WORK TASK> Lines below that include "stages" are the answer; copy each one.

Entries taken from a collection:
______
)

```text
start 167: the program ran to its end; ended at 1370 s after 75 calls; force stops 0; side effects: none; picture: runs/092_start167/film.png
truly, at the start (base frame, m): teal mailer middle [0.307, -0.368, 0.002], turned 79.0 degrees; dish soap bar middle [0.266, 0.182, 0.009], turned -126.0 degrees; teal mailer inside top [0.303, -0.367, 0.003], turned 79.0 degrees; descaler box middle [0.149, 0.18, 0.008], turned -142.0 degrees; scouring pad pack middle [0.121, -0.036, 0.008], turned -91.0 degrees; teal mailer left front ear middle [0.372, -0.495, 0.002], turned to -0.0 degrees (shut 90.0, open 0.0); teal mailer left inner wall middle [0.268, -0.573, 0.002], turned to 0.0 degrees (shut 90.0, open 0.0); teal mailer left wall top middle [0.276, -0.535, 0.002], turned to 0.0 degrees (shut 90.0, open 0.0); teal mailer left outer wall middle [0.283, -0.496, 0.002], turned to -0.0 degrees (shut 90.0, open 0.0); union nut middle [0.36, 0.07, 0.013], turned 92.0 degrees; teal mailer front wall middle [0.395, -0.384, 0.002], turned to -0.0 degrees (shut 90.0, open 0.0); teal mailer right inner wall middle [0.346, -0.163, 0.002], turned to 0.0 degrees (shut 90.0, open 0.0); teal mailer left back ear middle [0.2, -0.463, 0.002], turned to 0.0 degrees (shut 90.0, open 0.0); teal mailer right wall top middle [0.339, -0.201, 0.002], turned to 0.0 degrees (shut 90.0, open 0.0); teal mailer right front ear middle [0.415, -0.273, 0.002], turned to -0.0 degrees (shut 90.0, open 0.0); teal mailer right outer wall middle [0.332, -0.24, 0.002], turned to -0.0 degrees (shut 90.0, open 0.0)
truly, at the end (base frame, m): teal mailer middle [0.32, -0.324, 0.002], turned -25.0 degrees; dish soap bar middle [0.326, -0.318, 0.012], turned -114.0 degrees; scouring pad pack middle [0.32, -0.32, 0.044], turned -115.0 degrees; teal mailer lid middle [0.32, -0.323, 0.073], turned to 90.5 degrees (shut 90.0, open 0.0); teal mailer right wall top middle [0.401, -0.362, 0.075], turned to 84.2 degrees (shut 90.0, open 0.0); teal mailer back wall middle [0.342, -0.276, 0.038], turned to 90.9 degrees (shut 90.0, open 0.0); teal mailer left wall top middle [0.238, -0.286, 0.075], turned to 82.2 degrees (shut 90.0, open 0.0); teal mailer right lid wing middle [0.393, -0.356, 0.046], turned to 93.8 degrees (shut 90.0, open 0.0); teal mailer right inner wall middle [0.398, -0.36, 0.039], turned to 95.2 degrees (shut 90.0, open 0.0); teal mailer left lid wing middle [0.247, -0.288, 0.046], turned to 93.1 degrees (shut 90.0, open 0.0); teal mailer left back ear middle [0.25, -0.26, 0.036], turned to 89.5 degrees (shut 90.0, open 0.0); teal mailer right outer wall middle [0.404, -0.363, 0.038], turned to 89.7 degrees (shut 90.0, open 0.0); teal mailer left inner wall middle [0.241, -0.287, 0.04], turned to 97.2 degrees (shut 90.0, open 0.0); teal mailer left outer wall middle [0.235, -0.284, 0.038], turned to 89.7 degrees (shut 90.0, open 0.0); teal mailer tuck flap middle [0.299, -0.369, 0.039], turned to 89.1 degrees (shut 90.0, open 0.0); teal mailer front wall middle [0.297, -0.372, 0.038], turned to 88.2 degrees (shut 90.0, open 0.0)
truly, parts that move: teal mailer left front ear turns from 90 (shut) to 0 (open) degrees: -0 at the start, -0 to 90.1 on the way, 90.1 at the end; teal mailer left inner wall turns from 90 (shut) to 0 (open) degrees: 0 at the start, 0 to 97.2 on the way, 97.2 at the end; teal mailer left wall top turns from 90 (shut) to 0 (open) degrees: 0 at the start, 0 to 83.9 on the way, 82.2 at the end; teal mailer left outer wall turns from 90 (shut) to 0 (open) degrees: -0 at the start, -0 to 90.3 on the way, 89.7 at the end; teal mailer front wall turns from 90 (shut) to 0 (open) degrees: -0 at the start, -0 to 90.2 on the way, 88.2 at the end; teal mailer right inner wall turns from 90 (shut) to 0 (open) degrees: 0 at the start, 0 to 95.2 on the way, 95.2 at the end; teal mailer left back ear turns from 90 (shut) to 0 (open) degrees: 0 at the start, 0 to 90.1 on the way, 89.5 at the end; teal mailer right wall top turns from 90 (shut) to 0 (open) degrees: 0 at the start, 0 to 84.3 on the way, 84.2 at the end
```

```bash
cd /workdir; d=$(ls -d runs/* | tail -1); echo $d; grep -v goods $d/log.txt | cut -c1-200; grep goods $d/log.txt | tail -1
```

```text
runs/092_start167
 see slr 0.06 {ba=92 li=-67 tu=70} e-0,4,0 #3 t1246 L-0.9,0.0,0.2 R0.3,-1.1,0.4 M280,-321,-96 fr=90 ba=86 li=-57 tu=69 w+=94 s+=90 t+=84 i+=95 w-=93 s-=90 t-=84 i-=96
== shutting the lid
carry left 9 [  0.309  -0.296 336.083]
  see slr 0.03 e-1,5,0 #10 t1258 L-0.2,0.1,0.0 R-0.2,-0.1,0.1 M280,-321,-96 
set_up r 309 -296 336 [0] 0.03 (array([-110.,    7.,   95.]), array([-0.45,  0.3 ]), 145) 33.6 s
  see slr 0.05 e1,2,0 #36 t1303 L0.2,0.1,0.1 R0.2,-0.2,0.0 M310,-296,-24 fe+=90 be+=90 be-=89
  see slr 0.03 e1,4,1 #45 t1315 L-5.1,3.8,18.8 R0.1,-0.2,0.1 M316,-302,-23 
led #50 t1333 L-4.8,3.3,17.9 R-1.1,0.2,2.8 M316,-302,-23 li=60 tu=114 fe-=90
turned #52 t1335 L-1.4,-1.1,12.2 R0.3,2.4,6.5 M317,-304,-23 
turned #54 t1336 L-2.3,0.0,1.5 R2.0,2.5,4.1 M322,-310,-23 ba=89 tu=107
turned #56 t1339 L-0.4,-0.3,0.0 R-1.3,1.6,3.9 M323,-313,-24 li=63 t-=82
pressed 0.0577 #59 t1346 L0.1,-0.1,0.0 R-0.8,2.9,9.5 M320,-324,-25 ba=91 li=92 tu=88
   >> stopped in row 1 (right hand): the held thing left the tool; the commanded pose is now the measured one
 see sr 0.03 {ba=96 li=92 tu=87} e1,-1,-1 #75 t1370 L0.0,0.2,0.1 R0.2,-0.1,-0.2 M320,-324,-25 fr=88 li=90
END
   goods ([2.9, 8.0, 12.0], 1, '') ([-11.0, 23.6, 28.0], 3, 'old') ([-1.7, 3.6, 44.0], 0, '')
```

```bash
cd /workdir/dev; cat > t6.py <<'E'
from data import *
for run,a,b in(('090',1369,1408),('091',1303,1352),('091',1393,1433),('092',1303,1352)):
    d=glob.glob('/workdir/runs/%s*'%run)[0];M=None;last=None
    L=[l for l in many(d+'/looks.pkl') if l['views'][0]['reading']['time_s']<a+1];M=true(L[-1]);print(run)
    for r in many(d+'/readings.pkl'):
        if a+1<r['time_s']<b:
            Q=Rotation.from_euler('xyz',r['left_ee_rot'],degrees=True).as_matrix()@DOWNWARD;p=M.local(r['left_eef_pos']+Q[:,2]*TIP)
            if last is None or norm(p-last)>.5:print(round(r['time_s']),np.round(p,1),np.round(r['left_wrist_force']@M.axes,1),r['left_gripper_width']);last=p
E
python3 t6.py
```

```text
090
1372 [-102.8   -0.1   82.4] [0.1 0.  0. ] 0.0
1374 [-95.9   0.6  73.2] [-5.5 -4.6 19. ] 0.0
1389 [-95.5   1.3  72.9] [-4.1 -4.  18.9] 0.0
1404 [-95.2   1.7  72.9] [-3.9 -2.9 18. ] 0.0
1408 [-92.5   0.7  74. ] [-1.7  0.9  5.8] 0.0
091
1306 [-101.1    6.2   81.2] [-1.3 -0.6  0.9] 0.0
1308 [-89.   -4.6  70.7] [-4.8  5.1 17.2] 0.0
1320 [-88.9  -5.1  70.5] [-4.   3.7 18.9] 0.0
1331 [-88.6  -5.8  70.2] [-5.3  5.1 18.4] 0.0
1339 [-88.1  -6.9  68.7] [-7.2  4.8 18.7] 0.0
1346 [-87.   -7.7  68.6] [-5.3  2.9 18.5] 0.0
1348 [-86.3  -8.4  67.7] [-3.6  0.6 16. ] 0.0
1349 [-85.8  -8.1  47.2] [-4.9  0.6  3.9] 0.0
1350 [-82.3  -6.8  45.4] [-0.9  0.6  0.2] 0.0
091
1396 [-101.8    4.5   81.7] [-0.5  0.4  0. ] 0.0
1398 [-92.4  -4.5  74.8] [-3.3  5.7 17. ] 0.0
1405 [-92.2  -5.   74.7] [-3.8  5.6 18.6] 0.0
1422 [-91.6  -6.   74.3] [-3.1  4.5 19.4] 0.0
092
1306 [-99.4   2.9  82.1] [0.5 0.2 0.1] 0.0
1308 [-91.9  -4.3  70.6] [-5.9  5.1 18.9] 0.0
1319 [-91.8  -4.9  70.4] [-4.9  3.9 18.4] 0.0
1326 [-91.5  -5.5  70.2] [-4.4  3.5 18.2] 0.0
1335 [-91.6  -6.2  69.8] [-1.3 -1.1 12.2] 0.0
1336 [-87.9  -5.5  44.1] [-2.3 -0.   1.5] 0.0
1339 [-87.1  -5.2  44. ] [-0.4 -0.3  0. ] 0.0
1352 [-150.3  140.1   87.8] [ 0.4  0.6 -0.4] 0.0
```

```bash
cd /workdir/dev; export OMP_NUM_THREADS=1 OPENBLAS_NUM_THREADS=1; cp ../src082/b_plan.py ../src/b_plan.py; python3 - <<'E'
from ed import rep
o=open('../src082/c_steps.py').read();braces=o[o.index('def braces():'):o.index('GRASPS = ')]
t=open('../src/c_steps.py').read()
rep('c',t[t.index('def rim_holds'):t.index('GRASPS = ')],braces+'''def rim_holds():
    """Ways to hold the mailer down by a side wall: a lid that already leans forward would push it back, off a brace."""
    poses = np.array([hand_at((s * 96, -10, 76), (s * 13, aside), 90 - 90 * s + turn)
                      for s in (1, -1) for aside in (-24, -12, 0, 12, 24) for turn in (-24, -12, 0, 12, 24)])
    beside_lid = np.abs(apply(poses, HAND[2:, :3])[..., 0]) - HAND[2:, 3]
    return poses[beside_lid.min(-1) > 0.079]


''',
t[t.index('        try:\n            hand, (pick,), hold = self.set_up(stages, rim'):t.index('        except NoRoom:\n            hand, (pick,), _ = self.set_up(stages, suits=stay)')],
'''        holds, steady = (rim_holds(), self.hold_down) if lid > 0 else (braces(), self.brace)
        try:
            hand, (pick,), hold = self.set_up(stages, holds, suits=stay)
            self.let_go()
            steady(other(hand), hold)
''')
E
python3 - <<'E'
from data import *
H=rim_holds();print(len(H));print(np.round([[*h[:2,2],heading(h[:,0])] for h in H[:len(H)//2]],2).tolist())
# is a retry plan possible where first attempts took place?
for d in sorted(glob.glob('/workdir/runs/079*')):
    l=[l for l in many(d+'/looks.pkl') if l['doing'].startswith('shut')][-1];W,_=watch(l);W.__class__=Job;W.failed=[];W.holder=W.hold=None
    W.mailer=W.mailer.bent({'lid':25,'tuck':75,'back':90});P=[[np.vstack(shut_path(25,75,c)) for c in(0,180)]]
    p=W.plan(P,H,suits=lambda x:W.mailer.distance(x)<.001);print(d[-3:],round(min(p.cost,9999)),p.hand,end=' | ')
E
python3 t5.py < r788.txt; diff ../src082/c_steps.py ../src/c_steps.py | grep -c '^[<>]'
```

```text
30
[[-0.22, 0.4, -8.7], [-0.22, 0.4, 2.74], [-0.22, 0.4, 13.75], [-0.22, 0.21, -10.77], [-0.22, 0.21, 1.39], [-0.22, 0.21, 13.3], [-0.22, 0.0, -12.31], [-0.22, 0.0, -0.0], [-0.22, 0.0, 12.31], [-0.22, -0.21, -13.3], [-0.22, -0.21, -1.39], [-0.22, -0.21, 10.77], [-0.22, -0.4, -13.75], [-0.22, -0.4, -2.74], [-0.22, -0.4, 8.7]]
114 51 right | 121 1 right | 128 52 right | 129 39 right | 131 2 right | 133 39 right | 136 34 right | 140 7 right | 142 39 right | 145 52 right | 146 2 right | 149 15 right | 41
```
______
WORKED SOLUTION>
t[t.index('        try:\n            hand, (pick,), hold = self.set_up(stages, rim'):t.index('        except NoRoom:\n            hand, (pick,), _ = self.set_up(stages, suits=stay)')],
            hand, (pick,), hold = self.set_up(stages, holds, suits=stay)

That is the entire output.